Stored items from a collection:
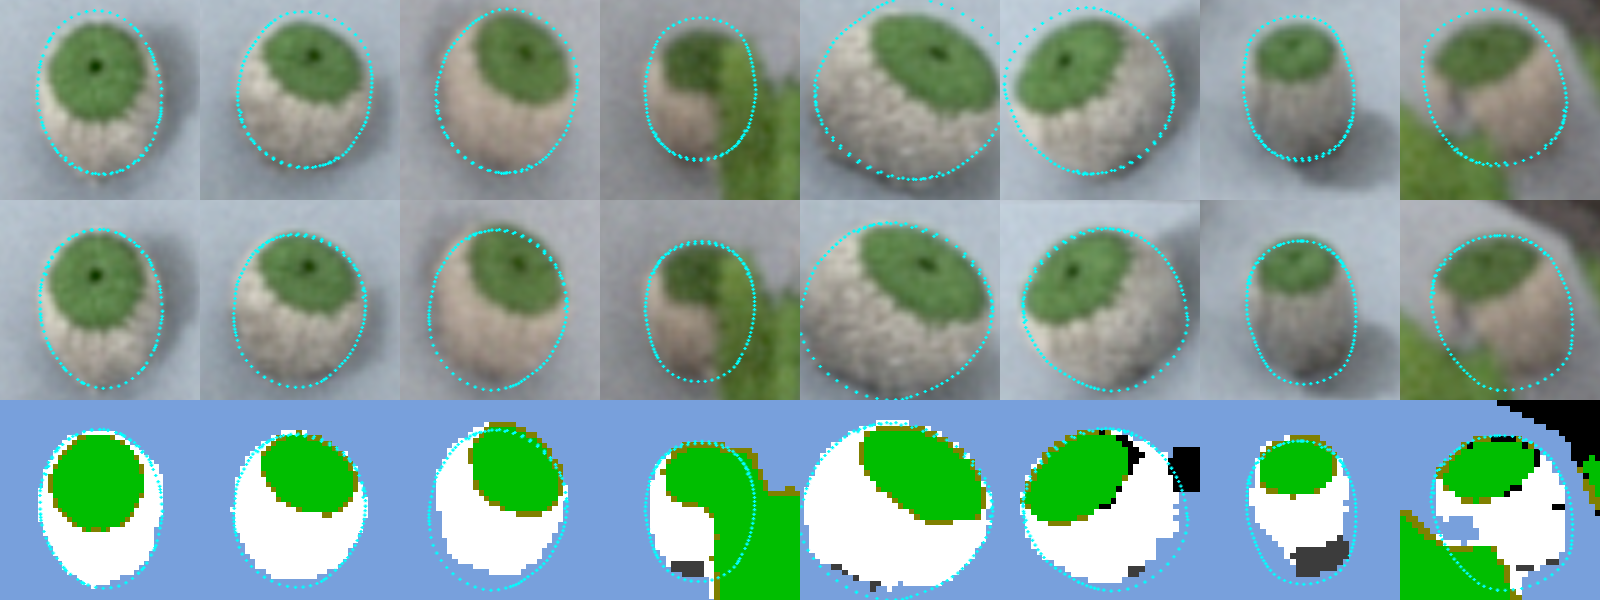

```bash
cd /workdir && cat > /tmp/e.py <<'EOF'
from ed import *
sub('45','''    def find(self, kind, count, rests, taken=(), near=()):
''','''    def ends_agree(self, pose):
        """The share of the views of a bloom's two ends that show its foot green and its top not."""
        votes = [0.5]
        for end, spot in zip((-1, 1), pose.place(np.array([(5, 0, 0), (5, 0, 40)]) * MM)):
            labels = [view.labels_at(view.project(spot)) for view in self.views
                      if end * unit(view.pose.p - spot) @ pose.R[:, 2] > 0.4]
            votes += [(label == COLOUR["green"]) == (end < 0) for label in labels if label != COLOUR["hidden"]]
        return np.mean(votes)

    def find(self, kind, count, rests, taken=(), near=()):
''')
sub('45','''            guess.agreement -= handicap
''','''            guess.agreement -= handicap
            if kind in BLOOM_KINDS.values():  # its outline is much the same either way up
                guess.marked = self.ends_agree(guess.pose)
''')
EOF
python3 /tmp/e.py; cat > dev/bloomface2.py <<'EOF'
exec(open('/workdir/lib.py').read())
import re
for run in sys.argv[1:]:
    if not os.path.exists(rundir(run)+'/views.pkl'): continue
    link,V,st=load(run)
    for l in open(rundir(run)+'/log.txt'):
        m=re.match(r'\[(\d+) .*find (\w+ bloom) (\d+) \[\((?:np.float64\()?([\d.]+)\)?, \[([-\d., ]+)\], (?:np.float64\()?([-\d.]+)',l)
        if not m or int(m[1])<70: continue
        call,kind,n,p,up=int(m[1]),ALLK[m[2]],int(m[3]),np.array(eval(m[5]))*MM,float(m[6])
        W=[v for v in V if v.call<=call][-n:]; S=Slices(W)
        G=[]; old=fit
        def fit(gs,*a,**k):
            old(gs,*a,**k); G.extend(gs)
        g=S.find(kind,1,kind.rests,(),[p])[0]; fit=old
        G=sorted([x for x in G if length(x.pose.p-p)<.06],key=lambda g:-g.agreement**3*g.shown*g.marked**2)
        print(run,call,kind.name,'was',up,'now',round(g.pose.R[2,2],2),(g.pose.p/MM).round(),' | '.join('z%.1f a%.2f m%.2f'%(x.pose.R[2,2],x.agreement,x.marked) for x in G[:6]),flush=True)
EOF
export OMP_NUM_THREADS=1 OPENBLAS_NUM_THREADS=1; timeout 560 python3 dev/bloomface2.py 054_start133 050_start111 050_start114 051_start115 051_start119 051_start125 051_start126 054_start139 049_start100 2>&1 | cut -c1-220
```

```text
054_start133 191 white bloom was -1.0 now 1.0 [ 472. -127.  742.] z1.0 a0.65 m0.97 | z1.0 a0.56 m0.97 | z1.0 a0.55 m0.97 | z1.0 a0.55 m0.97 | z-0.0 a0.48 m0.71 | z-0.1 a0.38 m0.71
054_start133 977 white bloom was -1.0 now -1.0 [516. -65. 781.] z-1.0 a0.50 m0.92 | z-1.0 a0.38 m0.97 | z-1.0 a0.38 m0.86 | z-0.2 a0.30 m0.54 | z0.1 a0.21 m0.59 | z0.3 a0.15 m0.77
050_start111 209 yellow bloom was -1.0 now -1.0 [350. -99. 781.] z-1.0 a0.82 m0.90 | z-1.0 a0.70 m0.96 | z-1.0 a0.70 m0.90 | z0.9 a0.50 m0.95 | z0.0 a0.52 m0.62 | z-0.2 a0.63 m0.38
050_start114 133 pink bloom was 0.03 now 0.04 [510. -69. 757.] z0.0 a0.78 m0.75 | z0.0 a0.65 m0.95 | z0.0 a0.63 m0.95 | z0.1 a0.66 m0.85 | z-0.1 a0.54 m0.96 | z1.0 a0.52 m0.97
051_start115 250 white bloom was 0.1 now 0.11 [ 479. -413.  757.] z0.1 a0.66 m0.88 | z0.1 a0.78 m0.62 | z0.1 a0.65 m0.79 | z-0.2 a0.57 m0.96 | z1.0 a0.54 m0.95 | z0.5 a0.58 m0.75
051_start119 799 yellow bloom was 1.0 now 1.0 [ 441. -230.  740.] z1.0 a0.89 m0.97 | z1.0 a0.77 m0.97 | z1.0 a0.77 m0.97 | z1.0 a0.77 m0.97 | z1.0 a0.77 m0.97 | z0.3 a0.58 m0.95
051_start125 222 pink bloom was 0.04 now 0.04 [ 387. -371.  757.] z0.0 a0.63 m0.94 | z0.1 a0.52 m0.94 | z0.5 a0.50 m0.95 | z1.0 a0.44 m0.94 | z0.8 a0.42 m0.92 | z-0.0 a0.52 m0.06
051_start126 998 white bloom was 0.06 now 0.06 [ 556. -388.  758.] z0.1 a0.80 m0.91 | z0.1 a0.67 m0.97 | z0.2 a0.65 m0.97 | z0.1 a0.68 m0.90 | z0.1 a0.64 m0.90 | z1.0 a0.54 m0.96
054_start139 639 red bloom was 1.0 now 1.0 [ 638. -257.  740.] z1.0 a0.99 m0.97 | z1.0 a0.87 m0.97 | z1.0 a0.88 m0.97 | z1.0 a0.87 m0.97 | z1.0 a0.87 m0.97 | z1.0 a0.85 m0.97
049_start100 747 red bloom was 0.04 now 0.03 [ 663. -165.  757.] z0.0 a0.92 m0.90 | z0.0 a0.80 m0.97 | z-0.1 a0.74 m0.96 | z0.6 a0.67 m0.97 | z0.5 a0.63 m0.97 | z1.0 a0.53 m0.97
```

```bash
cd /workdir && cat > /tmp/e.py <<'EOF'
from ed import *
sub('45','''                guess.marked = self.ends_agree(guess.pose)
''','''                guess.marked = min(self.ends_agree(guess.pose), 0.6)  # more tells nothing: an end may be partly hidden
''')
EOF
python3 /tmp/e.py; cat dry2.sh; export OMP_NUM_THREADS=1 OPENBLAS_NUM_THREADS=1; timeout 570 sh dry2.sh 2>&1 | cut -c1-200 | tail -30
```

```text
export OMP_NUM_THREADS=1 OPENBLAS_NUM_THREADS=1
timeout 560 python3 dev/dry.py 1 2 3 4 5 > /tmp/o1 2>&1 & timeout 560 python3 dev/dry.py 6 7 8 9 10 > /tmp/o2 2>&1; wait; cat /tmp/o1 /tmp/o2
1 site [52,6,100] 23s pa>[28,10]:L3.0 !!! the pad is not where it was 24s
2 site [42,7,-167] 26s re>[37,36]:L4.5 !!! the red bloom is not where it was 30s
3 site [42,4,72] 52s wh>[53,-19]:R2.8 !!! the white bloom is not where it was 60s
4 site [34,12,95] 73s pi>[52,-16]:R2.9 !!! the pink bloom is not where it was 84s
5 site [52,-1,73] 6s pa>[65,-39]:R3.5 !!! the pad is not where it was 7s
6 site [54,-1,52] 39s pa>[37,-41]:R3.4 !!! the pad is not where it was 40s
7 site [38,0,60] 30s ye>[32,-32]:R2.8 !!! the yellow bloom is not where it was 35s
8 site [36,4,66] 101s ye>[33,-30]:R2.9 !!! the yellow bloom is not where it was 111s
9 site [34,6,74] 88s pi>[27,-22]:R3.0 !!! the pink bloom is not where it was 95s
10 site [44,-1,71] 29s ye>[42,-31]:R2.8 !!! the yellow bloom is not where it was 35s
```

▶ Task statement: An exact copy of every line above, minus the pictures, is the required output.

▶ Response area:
```bash
cd /workdir && cat > /tmp/e.py <<'EOF'
from ed import *
sub('45','''    def find(self, kind, count, rests, taken=(), near=()):
''','''    def ends_agree(self, pose):
        """The share of the views of a bloom's two ends that show its foot green and its top not."""
        votes = [0.5]
        for end, spot in zip((-1, 1), pose.place(np.array([(5, 0, 0), (5, 0, 40)]) * MM)):
            labels = [view.labels_at(view.project(spot)) for view in self.views
                      if end * unit(view.pose.p - spot) @ pose.R[:, 2] > 0.4]
            votes += [(label == COLOUR["green"]) == (end < 0) for label in labels if label != COLOUR["hidden"]]
        return np.mean(votes)

    def find(self, kind, count, rests, taken=(), near=()):
''')
sub('45','''            guess.agreement -= handicap
''','''            guess.agreement -= handicap
            if kind in BLOOM_KINDS.values():  # its outline is much the same either way up
                guess.marked = self.ends_agree(guess.pose)
''')
EOF
python3 /tmp/e.py; cat > dev/bloomface2.py <<'EOF'
exec(open('/workdir/lib.py').read())
import re
for run in sys.argv[1:]:
    if not os.path.exists(rundir(run)+'/views.pkl'): continue
    link,V,st=load(run)
    for l in open(rundir(run)+'/log.txt'):
        m=re.match(r'\[(\d+) .*find (\w+ bloom) (\d+) \[\((?:np.float64\()?([\d.]+)\)?, \[([-\d., ]+)\], (?:np.float64\()?([-\d.]+)',l)
        if not m or int(m[1])<70: continue
        call,kind,n,p,up=int(m[1]),ALLK[m[2]],int(m[3]),np.array(eval(m[5]))*MM,float(m[6])
        W=[v for v in V if v.call<=call][-n:]; S=Slices(W)
        G=[]; old=fit
        def fit(gs,*a,**k):
            old(gs,*a,**k); G.extend(gs)
        g=S.find(kind,1,kind.rests,(),[p])[0]; fit=old
        G=sorted([x for x in G if length(x.pose.p-p)<.06],key=lambda g:-g.agreement**3*g.shown*g.marked**2)
        print(run,call,kind.name,'was',up,'now',round(g.pose.R[2,2],2),(g.pose.p/MM).round(),' | '.join('z%.1f a%.2f m%.2f'%(x.pose.R[2,2],x.agreement,x.marked) for x in G[:6]),flush=True)
EOF
export OMP_NUM_THREADS=1 OPENBLAS_NUM_THREADS=1; timeout 560 python3 dev/bloomface2.py 054_start133 050_start111 050_start114 051_start115 051_start119 051_start125 051_start126 054_start139 049_start100 2>&1 | cut -c1-220
```

```text
054_start133 191 white bloom was -1.0 now 1.0 [ 472. -127.  742.] z1.0 a0.65 m0.97 | z1.0 a0.56 m0.97 | z1.0 a0.55 m0.97 | z1.0 a0.55 m0.97 | z-0.0 a0.48 m0.71 | z-0.1 a0.38 m0.71
054_start133 977 white bloom was -1.0 now -1.0 [516. -65. 781.] z-1.0 a0.50 m0.92 | z-1.0 a0.38 m0.97 | z-1.0 a0.38 m0.86 | z-0.2 a0.30 m0.54 | z0.1 a0.21 m0.59 | z0.3 a0.15 m0.77
050_start111 209 yellow bloom was -1.0 now -1.0 [350. -99. 781.] z-1.0 a0.82 m0.90 | z-1.0 a0.70 m0.96 | z-1.0 a0.70 m0.90 | z0.9 a0.50 m0.95 | z0.0 a0.52 m0.62 | z-0.2 a0.63 m0.38
050_start114 133 pink bloom was 0.03 now 0.04 [510. -69. 757.] z0.0 a0.78 m0.75 | z0.0 a0.65 m0.95 | z0.0 a0.63 m0.95 | z0.1 a0.66 m0.85 | z-0.1 a0.54 m0.96 | z1.0 a0.52 m0.97
051_start115 250 white bloom was 0.1 now 0.11 [ 479. -413.  757.] z0.1 a0.66 m0.88 | z0.1 a0.78 m0.62 | z0.1 a0.65 m0.79 | z-0.2 a0.57 m0.96 | z1.0 a0.54 m0.95 | z0.5 a0.58 m0.75
051_start119 799 yellow bloom was 1.0 now 1.0 [ 441. -230.  740.] z1.0 a0.89 m0.97 | z1.0 a0.77 m0.97 | z1.0 a0.77 m0.97 | z1.0 a0.77 m0.97 | z1.0 a0.77 m0.97 | z0.3 a0.58 m0.95
051_start125 222 pink bloom was 0.04 now 0.04 [ 387. -371.  757.] z0.0 a0.63 m0.94 | z0.1 a0.52 m0.94 | z0.5 a0.50 m0.95 | z1.0 a0.44 m0.94 | z0.8 a0.42 m0.92 | z-0.0 a0.52 m0.06
051_start126 998 white bloom was 0.06 now 0.06 [ 556. -388.  758.] z0.1 a0.80 m0.91 | z0.1 a0.67 m0.97 | z0.2 a0.65 m0.97 | z0.1 a0.68 m0.90 | z0.1 a0.64 m0.90 | z1.0 a0.54 m0.96
054_start139 639 red bloom was 1.0 now 1.0 [ 638. -257.  740.] z1.0 a0.99 m0.97 | z1.0 a0.87 m0.97 | z1.0 a0.88 m0.97 | z1.0 a0.87 m0.97 | z1.0 a0.87 m0.97 | z1.0 a0.85 m0.97
049_start100 747 red bloom was 0.04 now 0.03 [ 663. -165.  757.] z0.0 a0.92 m0.90 | z0.0 a0.80 m0.97 | z-0.1 a0.74 m0.96 | z0.6 a0.67 m0.97 | z0.5 a0.63 m0.97 | z1.0 a0.53 m0.97
```

```bash
cd /workdir && cat > /tmp/e.py <<'EOF'
from ed import *
sub('45','''                guess.marked = self.ends_agree(guess.pose)
''','''                guess.marked = min(self.ends_agree(guess.pose), 0.6)  # more tells nothing: an end may be partly hidden
''')
EOF
python3 /tmp/e.py; cat dry2.sh; export OMP_NUM_THREADS=1 OPENBLAS_NUM_THREADS=1; timeout 570 sh dry2.sh 2>&1 | cut -c1-200 | tail -30
```

```text
export OMP_NUM_THREADS=1 OPENBLAS_NUM_THREADS=1
timeout 560 python3 dev/dry.py 1 2 3 4 5 > /tmp/o1 2>&1 & timeout 560 python3 dev/dry.py 6 7 8 9 10 > /tmp/o2 2>&1; wait; cat /tmp/o1 /tmp/o2
1 site [52,6,100] 23s pa>[28,10]:L3.0 !!! the pad is not where it was 24s
2 site [42,7,-167] 26s re>[37,36]:L4.5 !!! the red bloom is not where it was 30s
3 site [42,4,72] 52s wh>[53,-19]:R2.8 !!! the white bloom is not where it was 60s
4 site [34,12,95] 73s pi>[52,-16]:R2.9 !!! the pink bloom is not where it was 84s
5 site [52,-1,73] 6s pa>[65,-39]:R3.5 !!! the pad is not where it was 7s
6 site [54,-1,52] 39s pa>[37,-41]:R3.4 !!! the pad is not where it was 40s
7 site [38,0,60] 30s ye>[32,-32]:R2.8 !!! the yellow bloom is not where it was 35s
8 site [36,4,66] 101s ye>[33,-30]:R2.9 !!! the yellow bloom is not where it was 111s
9 site [34,6,74] 88s pi>[27,-22]:R3.0 !!! the pink bloom is not where it was 95s
10 site [44,-1,71] 29s ye>[42,-31]:R2.8 !!! the yellow bloom is not where it was 35s
```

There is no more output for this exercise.